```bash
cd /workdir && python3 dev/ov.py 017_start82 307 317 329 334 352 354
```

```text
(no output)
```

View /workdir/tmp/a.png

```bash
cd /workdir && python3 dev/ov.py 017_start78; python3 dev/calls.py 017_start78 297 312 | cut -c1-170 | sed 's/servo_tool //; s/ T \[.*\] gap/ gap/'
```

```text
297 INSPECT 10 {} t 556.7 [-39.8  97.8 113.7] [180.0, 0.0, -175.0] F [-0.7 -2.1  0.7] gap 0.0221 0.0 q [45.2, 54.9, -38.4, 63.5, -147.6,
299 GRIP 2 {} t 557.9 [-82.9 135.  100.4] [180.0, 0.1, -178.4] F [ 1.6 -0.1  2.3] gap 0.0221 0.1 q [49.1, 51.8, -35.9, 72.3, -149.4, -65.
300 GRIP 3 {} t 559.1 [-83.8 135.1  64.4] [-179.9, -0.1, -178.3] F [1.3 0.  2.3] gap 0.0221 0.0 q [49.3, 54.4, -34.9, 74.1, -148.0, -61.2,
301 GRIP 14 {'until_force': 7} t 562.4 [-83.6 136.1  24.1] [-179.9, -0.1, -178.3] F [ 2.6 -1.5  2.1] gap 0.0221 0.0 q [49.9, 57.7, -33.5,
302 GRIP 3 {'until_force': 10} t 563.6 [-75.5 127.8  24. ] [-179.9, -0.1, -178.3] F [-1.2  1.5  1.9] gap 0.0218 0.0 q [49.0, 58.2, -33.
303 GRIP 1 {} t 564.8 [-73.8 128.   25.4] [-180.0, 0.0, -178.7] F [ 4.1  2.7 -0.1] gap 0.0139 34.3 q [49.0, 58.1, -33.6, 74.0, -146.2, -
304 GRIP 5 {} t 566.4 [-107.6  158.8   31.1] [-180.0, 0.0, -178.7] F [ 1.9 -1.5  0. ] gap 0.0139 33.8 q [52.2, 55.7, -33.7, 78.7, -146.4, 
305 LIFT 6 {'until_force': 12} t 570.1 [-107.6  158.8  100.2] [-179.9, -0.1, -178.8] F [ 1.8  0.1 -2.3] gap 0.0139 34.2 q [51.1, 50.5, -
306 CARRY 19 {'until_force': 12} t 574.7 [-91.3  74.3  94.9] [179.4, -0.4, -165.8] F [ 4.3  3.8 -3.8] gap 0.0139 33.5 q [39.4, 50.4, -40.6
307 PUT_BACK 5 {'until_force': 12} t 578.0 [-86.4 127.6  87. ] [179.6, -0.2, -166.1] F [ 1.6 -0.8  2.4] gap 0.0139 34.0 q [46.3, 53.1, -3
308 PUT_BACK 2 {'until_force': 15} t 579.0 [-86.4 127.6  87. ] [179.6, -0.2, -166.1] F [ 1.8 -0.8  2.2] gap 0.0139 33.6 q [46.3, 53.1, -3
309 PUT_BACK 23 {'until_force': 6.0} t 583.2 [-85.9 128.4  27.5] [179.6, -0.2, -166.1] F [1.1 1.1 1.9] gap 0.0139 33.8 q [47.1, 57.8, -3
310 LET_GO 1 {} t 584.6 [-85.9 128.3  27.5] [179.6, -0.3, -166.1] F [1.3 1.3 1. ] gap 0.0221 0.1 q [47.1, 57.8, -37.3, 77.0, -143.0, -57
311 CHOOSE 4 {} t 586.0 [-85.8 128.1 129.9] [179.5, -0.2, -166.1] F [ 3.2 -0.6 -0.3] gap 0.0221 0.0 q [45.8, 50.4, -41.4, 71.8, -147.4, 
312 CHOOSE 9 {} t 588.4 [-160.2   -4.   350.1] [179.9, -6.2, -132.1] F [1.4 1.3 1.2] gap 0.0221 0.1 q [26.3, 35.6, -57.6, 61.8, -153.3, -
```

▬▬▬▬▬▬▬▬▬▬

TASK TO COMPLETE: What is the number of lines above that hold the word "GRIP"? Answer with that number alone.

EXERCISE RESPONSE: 6